2. Listening. A transitioning church is more motivated to do the hard work of listening to God, hearing his call, and discerning his will for the congregation. Prayer, discernment, and seeking God’s spirit involve hard work–the spiritual equivalent of digging ditches and chopping wood. Such gritty foundational work is more likely to happen (or, at least more likely to happen intentionally) during the interim season. There’s something about uncertainty and anxiety that makes us hungrier for God.

The interim season is a time to tell stories about the church, recall the people who shaped the church, and trace God’s hand in the actions and attitudes of the church.

3. Mission. The interim season encourages a church to embrace its mission. Rather than assuming the church has a mission (even if no one can express it), rather than perpetuating a mission that has grown stale or lost traction, transition invites a church to reassess where it is going, what its goals are, and what God expects it to do and be. Stability is hard on mission. Ministries get musty. People entrench. Churches lose momentum. Transition can jump-start churches, challenging them to build a fresh sense of unity and identity around an invigorated sense of mission.

4. Leadership. The loss of a pulpit minister frequently exposes a vacuum of congregational leadership. I’ve worked with many elderships who–needing to make a change in their pulpit–discover they lack the leadership skills necessary to move a church forward themselves.

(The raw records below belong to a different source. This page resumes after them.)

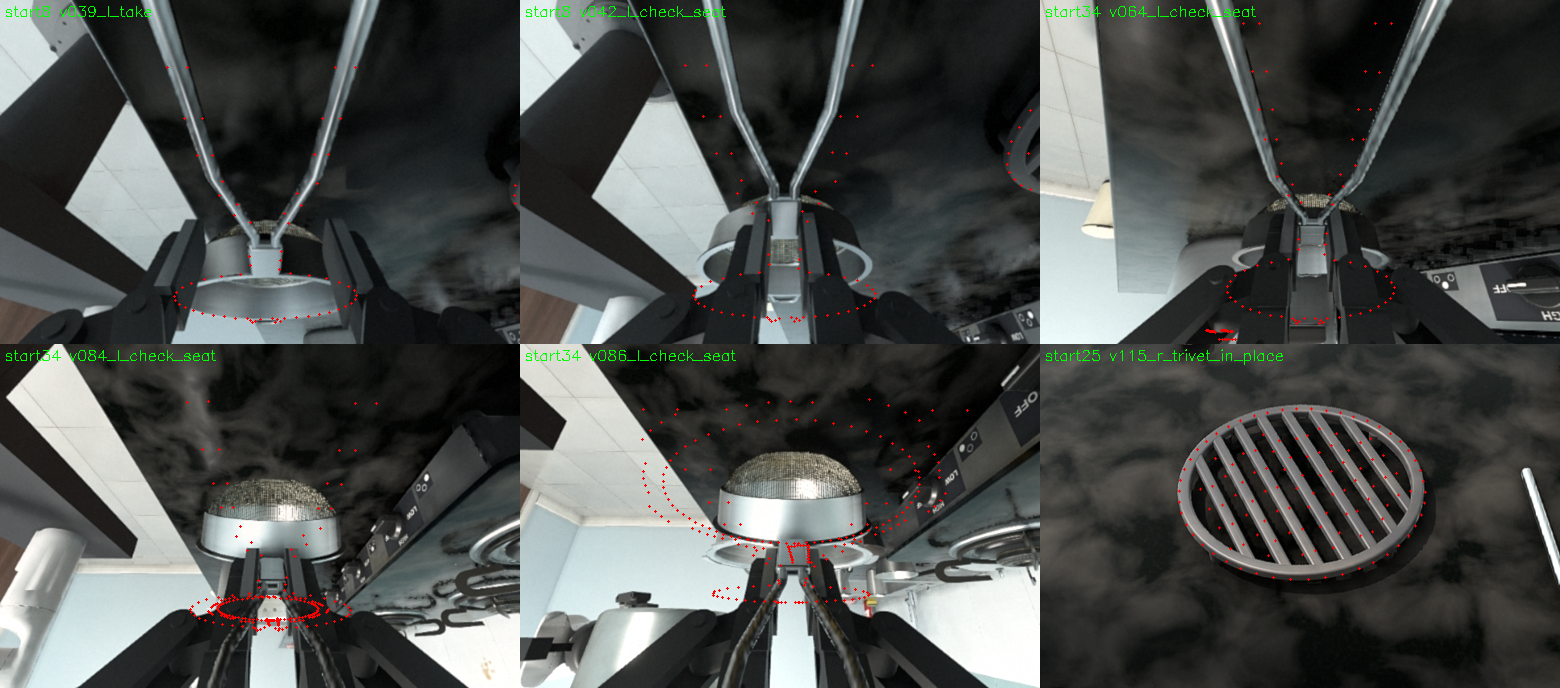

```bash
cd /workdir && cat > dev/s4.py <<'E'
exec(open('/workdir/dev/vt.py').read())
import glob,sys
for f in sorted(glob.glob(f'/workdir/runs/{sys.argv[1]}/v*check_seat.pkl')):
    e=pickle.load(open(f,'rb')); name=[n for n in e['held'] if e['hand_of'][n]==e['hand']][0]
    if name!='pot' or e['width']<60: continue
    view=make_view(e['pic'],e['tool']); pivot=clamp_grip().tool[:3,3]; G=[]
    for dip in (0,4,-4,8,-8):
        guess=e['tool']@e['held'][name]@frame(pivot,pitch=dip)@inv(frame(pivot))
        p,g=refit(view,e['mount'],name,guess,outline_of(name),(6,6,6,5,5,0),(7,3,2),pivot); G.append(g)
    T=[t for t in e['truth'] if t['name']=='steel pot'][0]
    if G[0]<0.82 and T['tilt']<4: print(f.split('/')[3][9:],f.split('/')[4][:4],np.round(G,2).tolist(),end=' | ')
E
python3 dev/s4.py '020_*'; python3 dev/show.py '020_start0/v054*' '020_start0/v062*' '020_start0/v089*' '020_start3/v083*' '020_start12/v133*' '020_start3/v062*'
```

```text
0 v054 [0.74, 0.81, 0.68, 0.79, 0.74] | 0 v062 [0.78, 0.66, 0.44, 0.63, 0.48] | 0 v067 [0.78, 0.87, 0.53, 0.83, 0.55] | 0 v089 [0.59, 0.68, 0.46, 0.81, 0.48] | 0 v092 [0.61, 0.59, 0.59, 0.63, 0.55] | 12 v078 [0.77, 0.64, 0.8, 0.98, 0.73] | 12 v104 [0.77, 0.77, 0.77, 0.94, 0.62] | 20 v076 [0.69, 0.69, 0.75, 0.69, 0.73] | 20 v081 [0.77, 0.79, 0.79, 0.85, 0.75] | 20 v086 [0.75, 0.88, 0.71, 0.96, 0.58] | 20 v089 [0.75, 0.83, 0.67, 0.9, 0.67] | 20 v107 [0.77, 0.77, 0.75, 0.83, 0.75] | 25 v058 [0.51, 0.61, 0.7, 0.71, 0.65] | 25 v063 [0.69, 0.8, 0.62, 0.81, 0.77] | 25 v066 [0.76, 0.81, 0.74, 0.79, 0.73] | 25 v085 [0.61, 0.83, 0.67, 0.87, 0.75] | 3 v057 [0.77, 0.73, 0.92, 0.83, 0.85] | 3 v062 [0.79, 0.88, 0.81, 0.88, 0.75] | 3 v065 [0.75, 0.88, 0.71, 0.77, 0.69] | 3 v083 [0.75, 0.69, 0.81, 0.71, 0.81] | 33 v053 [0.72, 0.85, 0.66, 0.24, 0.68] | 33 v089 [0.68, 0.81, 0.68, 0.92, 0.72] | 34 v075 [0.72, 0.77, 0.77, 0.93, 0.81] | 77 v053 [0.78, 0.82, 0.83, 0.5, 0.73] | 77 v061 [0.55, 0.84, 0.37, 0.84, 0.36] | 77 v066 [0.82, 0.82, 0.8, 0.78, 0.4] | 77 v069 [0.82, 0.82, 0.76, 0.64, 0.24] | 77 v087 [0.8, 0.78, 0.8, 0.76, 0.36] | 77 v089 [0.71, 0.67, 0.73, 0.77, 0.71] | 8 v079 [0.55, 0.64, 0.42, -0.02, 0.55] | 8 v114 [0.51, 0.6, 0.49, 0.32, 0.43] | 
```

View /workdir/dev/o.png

Vision, planning, implementation, evaluation–common concepts in the business world–are radically different creatures in the environment of the church.

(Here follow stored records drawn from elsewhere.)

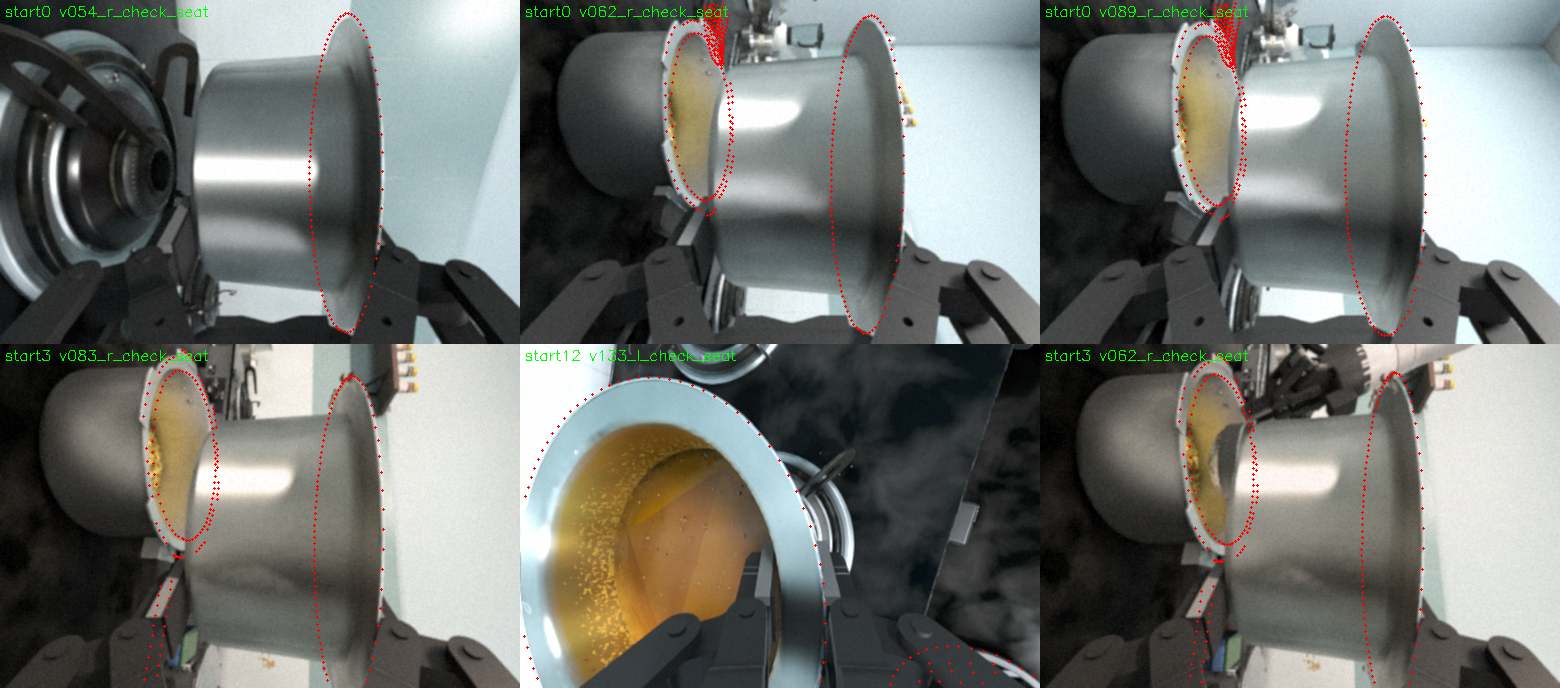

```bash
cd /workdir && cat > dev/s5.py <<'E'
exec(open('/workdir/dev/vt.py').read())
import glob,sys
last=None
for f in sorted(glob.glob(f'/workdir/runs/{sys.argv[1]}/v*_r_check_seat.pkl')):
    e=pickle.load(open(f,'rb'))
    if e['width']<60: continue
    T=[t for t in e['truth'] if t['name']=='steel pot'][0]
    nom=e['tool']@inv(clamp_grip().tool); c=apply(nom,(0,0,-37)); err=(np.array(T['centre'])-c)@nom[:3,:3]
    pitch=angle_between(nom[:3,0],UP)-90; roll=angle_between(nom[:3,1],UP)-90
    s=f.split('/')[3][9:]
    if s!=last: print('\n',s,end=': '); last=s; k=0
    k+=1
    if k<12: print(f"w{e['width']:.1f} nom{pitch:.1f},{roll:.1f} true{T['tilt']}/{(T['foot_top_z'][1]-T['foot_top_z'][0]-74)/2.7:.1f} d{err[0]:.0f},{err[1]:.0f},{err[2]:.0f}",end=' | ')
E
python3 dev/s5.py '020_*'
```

Elders can find themselves flummoxed by the complexity, diversity, and difficulty of leadership in a church context. Transition is a great time for a church’s leaders to assess their strengths and weaknesses, identify their leadership style, recognize the skills and aptitudes they have (or need), and seek help to develop more effective leadership for the church. It is also a great time for new leaders to step forward and fill gaps in the front ranks of God’s army.

Vision, planning, implementation, evaluation–common concepts in the business world–are radically different creatures in the environment of the church.

5. Change. Transitioning churches are more willing to recognize and address “church culture” issues hindering growth and preventing the church from being an effective outpost of the kingdom. Self-assessment is never easy for any church. But comfortable churches rarely engage in meaningful and honest evaluation.

It takes something a bit stressful (like worries for a church’s future) to give churches the courage and motivation to kill a few sacred cows. I remember one church that started with a very informal, highly personal style of worship–anyone could get up and say anything at any time and at any length (And, they did!) Great for a church of 20 people–death for a church of 50 that wants to reach strangers.